Conan visibly calmed. He took a small breath before asking, "How do you know all this?"
"I listened to the call," Kid drawled with a lighthearted grin. "Overheard the commotion in the Inspector's house while I was preparing myself for the next heist."
"And you stole the recording device," Conan slapped his hand against his face. Kid smirked.
"I wanted to help," he said. "Besides, they have two copies."
"Anyway, how much time do we have?"
"Six days,"
The smallest hint of a leer tinted Conan's face. "That's more than enough time to catch these bastards. Kid, I won't capture you. You shouldn't let yourself get captured either, otherwise, we'll lose all leads with no assurance of Ran's life. I'll be doing my own research about everyone you stole from. If I could narrow down the list of suspects by tonight, that'd be great."
"I'll do my own research about that. But you need anything else?" Kid asked, all shadows and charm. There was a pause in which Conan tried to process the fact that the Kid was willing to help him out in the case. Still, he supposed that it really wasn't that big of a shock. He knew from experience that the thief's sense of justice was high (and that was very strange considering his line of work).
"Police reports about cases that have you involved. Think you could get that?"
A chuckle. "Of course."
Conan sighed. "We'll pick up something from it. We'll find leads. Definitely."
A small smile ghosted over the thief's face – so quick that Conan isn't even sure if it had been there.

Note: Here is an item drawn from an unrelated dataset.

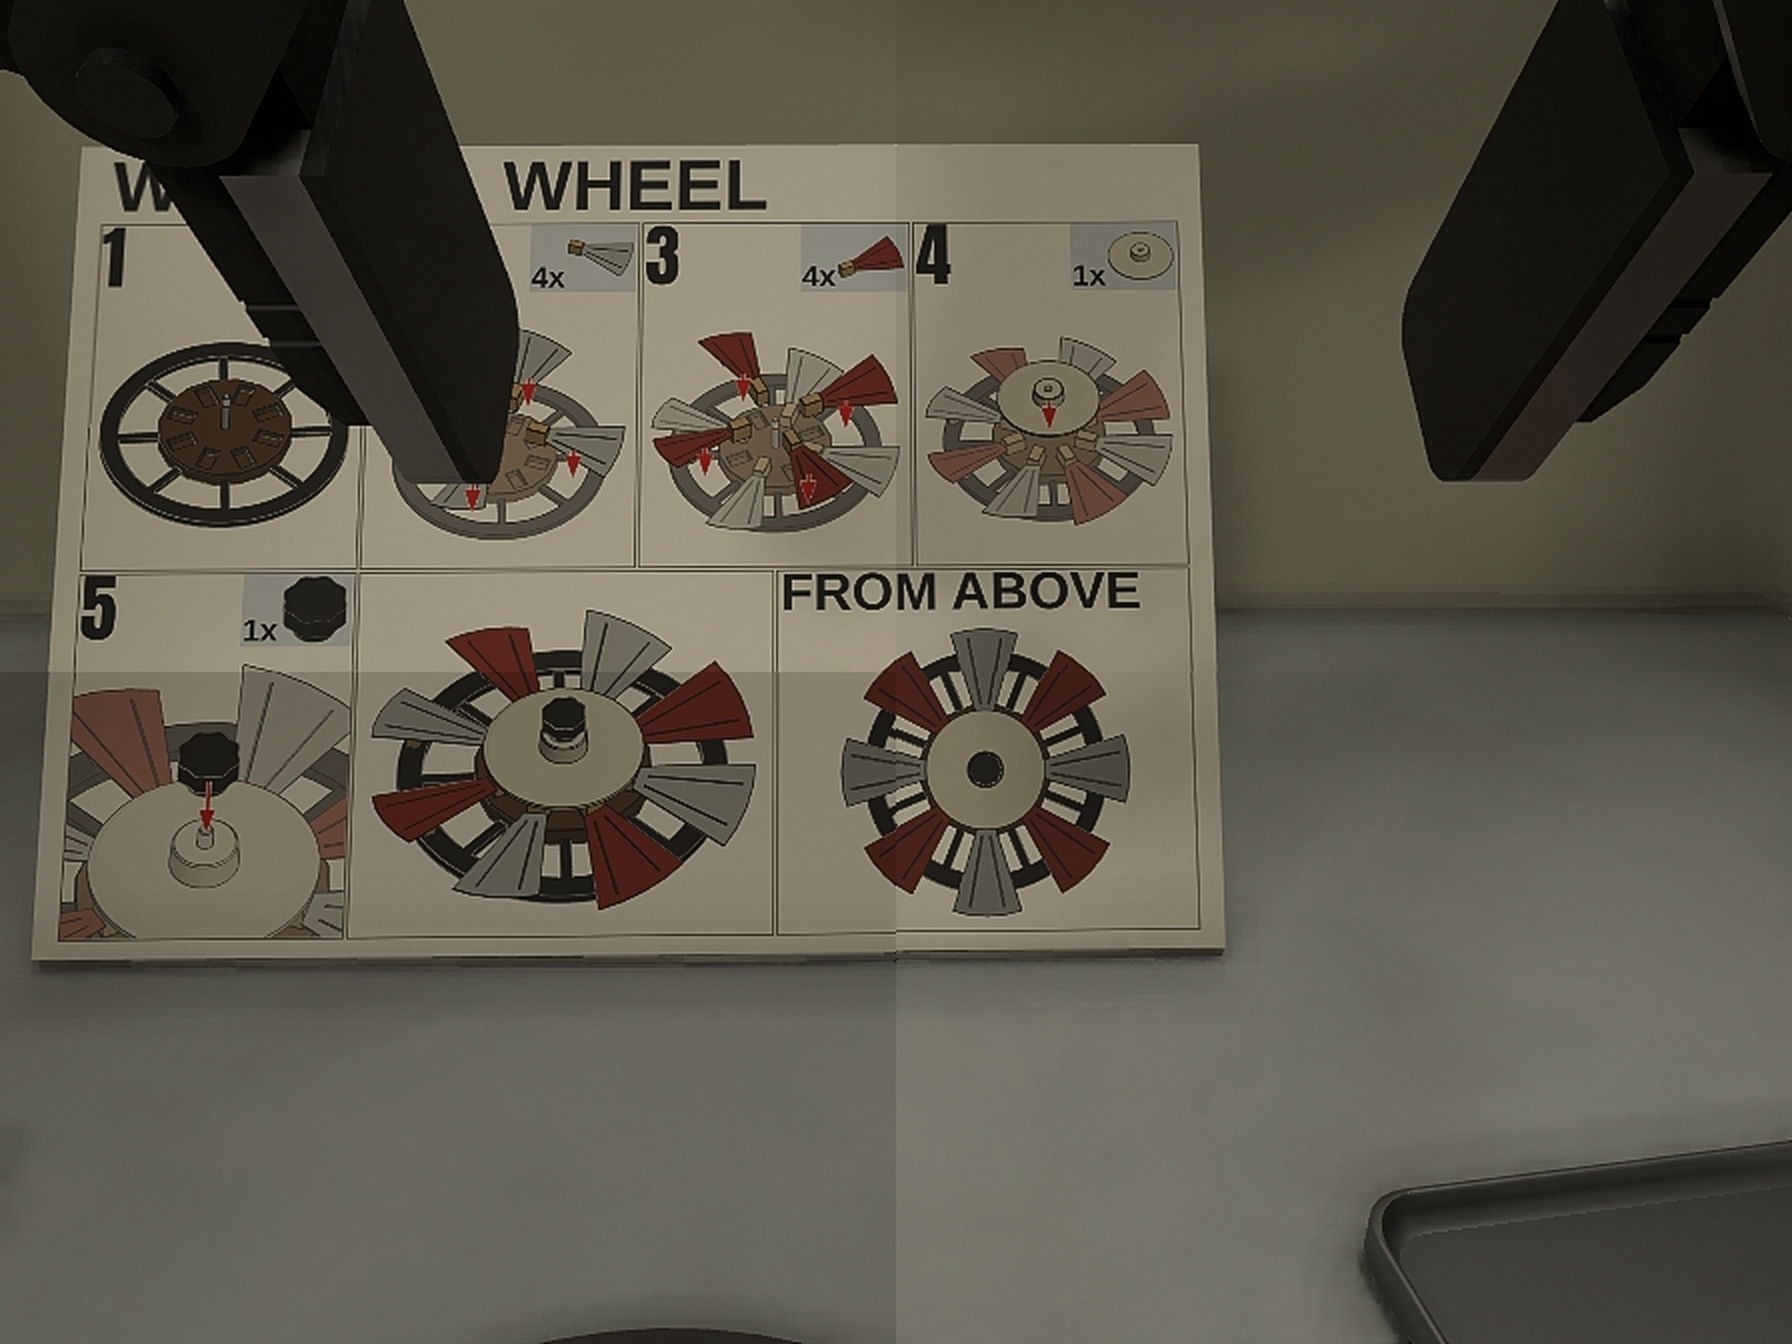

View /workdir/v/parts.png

"Then I'm counting on it, detective."
Author's Note
My GOD! I think that this is even longer than the last one!
And thank you all so much for leaving a review (for reading this in general, actually!) You're all so wonderful. I don't deserve you. Haha!
Anyway, if you do catch some spelling or grammar mistakes, don't hesitate to point it out to me. I've been working on this through my tablet 'cause my laptop decided to make my life more difficult by breaking down. So yeah, no autocorrect, boohoo.
I hope that you liked this! It'll probably be one of the longer chapters. I'm sorry, I must've broken some of your eyes.